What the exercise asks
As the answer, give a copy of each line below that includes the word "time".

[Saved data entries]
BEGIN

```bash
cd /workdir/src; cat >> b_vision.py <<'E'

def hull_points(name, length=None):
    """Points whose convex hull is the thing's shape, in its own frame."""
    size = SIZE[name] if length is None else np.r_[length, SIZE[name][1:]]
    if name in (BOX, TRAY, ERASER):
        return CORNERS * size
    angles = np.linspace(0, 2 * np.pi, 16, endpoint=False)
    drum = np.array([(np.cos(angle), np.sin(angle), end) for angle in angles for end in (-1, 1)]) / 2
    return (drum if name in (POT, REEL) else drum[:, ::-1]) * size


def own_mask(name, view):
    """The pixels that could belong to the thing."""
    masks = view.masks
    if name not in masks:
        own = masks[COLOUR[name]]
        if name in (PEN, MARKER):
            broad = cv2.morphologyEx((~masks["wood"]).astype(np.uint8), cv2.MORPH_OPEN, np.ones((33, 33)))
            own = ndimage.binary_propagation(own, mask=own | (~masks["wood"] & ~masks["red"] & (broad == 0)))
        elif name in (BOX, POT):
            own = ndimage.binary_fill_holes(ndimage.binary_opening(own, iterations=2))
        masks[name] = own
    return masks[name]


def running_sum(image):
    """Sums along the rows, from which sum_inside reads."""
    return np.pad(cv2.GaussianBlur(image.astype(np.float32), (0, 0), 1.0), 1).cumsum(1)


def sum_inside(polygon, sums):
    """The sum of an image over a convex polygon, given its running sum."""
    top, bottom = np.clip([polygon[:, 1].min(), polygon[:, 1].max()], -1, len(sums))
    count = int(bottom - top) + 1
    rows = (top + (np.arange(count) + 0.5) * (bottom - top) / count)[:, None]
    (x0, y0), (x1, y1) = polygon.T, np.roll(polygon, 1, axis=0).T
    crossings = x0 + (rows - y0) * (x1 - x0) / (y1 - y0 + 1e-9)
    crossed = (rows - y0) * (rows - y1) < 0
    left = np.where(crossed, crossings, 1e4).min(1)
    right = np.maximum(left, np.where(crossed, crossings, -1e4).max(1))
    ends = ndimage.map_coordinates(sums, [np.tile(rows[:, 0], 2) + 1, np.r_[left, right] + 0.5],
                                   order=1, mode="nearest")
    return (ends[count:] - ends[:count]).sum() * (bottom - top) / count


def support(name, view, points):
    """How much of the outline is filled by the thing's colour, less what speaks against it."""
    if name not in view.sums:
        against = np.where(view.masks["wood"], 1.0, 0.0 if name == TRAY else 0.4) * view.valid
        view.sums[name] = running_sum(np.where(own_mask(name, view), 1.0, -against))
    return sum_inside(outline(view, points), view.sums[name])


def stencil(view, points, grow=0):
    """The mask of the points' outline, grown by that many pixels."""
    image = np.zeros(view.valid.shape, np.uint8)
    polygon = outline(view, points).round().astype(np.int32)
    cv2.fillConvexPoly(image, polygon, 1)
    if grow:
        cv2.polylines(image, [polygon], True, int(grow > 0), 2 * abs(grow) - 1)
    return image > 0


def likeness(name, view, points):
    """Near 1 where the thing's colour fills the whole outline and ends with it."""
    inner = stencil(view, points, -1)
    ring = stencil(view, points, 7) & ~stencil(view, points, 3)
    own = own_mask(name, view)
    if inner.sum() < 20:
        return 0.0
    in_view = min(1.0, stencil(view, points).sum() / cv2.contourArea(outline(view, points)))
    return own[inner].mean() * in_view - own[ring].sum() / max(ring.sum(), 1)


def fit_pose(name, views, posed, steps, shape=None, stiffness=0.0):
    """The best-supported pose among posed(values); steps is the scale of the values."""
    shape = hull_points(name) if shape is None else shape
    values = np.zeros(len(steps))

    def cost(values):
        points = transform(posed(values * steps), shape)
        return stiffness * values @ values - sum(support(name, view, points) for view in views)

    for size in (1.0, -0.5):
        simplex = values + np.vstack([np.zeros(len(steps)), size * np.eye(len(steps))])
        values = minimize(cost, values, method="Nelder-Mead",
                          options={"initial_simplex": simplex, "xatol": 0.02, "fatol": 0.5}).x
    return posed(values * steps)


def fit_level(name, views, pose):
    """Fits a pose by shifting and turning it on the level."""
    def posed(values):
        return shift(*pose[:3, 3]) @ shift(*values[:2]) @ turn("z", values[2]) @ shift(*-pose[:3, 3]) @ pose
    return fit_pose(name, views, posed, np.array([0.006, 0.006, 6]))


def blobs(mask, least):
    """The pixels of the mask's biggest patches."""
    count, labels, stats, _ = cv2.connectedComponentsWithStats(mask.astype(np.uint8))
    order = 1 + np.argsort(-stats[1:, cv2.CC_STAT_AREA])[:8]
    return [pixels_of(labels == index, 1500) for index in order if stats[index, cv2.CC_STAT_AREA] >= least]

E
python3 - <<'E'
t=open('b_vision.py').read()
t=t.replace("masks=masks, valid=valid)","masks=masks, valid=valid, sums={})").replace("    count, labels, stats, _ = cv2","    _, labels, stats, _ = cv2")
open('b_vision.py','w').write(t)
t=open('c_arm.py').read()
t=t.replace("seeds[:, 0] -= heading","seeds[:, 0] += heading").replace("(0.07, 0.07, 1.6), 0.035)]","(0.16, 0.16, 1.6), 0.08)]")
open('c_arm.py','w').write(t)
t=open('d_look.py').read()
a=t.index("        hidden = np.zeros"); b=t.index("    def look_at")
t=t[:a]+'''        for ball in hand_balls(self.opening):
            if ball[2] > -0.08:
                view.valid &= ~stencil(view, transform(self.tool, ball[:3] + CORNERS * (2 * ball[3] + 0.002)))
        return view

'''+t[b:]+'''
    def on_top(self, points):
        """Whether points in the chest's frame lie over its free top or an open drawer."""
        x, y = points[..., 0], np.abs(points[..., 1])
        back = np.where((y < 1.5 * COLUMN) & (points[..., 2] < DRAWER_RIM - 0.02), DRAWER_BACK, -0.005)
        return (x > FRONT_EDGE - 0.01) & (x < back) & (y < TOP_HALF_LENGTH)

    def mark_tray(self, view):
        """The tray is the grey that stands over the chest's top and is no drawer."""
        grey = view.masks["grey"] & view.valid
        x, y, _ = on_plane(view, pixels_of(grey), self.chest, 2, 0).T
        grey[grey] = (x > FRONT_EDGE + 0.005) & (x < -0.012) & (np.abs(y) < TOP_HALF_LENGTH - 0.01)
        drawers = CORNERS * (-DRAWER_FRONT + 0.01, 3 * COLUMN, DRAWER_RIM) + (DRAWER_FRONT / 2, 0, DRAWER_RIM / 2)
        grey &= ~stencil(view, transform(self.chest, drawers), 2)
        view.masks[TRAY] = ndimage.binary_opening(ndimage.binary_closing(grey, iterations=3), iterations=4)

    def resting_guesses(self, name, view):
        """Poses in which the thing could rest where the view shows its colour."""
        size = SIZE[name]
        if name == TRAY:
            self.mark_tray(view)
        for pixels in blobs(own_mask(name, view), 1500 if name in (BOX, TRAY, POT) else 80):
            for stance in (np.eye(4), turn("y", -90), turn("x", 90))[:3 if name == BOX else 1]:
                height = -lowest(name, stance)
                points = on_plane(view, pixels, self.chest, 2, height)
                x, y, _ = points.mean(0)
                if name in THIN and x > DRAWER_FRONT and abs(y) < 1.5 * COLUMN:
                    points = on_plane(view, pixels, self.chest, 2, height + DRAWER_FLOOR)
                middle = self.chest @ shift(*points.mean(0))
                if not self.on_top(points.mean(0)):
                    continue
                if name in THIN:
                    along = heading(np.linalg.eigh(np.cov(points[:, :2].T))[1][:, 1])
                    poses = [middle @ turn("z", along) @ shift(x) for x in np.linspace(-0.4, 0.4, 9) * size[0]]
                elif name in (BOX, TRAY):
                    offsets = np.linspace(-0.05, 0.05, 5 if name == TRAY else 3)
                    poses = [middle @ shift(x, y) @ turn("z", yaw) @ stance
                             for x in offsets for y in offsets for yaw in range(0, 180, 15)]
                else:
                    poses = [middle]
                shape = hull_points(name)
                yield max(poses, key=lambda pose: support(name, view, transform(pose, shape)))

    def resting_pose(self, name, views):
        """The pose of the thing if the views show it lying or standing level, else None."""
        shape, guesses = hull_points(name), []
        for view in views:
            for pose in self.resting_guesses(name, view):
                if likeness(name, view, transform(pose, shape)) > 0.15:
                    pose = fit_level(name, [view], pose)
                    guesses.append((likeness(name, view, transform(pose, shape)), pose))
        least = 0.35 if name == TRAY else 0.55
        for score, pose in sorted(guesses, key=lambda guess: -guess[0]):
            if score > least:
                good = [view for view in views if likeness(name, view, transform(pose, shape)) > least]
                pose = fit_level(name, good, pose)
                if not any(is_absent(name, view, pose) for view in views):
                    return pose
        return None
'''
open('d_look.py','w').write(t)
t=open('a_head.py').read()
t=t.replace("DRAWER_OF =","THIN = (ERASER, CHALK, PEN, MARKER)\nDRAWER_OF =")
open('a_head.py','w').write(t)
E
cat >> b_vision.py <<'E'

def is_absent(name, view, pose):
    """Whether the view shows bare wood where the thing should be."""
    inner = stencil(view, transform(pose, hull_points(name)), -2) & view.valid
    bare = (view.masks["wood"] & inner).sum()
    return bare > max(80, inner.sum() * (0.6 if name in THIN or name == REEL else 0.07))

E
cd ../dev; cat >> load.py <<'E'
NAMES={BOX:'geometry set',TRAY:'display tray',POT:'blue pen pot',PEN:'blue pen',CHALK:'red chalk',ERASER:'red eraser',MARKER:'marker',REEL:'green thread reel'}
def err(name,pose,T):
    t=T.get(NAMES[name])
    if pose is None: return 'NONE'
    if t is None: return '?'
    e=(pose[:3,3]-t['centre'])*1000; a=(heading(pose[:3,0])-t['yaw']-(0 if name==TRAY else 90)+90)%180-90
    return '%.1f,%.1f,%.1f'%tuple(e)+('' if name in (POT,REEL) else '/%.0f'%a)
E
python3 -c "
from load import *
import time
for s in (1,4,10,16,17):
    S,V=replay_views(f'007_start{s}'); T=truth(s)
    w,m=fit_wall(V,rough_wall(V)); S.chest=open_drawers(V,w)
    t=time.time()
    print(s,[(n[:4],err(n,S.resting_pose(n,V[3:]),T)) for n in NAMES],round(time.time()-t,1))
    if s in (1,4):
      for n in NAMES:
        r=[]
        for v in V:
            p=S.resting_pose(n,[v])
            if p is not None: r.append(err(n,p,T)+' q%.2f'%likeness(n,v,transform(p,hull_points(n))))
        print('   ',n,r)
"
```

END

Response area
import time
    t=time.time()
    print(s,[(n[:4],err(n,S.resting_pose(n,V[3:]),T)) for n in NAMES],round(time.time()-t,1))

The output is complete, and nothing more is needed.